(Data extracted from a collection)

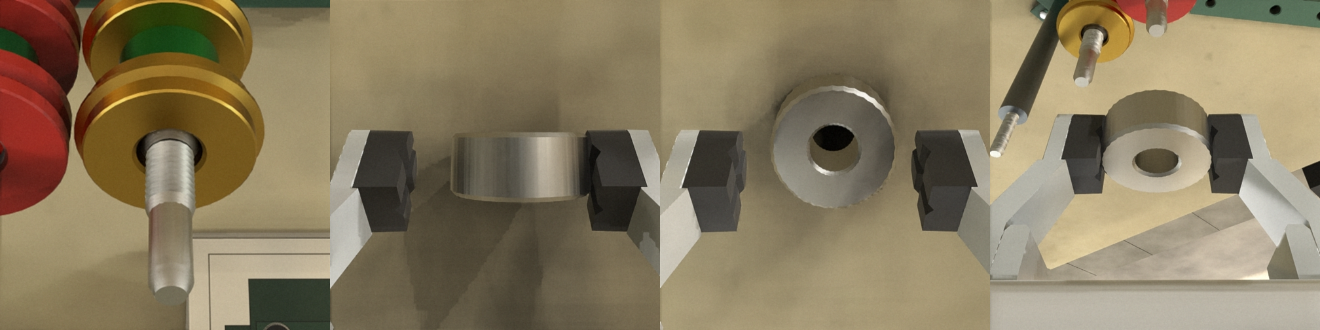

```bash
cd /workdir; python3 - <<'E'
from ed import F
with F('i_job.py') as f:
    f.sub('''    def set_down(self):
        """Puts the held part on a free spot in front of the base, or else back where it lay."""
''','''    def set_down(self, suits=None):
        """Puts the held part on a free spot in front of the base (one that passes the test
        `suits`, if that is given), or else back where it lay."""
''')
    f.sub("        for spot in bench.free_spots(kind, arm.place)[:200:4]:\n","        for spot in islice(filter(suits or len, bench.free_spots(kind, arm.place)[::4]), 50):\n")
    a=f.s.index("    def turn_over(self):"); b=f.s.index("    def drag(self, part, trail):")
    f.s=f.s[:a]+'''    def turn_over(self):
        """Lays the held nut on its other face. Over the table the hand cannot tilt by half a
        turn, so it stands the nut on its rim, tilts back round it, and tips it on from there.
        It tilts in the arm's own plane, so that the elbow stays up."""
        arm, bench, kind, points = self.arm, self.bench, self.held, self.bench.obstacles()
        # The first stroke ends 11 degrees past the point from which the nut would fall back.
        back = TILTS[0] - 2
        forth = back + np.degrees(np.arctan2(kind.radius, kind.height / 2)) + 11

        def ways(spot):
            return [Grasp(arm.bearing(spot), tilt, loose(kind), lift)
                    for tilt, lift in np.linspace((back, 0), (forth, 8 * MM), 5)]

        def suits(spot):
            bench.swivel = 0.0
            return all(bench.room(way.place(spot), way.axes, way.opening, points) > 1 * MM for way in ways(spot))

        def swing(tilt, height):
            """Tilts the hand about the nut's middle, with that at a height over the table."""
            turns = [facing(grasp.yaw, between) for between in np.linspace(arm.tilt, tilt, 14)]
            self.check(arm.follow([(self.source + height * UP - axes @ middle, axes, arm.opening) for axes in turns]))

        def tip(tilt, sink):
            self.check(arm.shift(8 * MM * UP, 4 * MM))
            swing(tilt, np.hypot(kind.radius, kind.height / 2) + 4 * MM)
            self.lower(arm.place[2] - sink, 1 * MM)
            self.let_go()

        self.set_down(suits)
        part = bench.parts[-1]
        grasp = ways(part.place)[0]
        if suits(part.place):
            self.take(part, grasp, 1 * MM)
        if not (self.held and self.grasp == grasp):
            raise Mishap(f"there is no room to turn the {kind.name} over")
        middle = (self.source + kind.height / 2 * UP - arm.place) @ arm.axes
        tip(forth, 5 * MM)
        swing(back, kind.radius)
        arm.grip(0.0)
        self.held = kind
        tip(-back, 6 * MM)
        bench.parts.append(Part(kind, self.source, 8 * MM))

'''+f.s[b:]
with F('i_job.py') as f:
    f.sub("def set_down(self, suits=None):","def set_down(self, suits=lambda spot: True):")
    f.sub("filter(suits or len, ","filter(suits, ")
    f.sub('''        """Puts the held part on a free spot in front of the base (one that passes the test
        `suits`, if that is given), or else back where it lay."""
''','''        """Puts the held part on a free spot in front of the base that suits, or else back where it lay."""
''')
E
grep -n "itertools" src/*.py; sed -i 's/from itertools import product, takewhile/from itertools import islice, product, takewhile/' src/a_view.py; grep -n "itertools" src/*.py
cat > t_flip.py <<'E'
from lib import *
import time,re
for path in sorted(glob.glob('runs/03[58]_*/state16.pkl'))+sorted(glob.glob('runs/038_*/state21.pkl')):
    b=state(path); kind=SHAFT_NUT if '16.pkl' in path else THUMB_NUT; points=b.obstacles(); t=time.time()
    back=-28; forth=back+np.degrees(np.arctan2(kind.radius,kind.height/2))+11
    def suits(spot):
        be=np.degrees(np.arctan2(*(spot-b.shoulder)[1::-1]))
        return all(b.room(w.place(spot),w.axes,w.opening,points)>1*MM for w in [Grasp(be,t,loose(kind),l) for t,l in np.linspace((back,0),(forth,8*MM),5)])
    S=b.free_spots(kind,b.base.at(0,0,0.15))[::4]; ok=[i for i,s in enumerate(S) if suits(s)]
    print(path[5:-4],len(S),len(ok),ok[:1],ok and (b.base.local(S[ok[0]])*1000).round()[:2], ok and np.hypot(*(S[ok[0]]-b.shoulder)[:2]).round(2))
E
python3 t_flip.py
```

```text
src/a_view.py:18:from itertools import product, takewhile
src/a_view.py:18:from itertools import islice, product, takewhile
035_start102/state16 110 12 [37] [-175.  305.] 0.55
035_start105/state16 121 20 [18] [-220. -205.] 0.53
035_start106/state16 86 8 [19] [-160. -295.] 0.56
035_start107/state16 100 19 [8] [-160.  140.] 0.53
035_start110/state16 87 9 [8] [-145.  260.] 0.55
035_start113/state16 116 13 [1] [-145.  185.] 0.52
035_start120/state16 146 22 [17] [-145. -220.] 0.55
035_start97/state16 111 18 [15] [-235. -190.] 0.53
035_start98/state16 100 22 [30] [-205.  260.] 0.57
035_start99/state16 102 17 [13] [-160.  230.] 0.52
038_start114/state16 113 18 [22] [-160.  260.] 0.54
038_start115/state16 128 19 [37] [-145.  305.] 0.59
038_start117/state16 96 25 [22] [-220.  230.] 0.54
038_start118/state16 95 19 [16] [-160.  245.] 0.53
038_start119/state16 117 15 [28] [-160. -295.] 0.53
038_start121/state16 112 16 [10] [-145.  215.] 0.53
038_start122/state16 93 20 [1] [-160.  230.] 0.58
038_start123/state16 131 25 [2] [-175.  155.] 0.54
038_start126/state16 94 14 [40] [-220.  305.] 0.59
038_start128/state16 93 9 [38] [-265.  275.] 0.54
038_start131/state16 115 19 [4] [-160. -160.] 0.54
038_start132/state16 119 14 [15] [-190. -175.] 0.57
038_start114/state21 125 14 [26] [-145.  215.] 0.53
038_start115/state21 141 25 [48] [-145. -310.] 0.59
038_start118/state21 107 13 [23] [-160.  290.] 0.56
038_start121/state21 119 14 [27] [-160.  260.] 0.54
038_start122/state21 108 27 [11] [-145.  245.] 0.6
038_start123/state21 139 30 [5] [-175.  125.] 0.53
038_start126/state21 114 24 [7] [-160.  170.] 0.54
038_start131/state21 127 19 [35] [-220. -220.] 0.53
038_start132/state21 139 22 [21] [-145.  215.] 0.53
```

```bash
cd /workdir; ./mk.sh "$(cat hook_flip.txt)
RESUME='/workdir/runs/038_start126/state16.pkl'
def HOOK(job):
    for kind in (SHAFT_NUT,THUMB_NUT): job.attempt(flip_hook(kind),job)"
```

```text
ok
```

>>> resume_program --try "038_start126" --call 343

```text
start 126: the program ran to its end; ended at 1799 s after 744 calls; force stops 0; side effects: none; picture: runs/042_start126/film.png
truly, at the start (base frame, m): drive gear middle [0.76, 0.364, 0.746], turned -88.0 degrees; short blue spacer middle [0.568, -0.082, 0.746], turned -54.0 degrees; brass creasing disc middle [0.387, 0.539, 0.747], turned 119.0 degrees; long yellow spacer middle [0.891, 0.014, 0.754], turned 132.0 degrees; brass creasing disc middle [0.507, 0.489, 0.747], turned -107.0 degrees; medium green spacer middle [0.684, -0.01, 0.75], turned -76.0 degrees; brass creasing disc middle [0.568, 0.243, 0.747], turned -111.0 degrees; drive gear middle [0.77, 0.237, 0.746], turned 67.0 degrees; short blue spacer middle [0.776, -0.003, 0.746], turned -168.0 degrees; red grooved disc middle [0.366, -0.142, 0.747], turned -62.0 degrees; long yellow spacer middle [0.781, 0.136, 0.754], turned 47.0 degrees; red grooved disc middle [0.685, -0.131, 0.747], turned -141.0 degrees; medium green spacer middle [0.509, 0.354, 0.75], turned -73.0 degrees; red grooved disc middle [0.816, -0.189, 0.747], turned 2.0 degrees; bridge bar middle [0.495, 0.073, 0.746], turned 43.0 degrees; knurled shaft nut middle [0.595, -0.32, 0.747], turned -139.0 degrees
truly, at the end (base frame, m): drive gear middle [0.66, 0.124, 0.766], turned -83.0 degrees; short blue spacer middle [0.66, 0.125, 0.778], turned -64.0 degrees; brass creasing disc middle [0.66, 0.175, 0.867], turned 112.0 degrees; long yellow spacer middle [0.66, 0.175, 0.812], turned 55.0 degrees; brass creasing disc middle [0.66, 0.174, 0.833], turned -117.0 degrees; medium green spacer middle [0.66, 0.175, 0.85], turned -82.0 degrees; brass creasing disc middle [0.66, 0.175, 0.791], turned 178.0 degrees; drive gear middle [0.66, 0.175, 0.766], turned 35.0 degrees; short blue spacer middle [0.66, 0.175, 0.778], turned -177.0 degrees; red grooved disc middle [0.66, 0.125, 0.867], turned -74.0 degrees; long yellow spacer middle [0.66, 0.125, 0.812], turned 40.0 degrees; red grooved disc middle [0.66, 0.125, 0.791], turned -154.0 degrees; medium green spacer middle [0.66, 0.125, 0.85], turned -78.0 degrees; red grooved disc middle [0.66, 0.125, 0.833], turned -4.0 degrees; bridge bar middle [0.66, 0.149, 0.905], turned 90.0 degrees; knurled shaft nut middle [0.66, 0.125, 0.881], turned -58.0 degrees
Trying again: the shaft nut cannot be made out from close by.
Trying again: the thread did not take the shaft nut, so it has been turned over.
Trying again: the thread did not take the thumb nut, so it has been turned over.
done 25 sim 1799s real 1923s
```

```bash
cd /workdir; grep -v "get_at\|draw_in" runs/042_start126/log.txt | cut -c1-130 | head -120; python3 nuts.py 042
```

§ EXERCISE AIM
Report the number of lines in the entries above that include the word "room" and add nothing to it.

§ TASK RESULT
3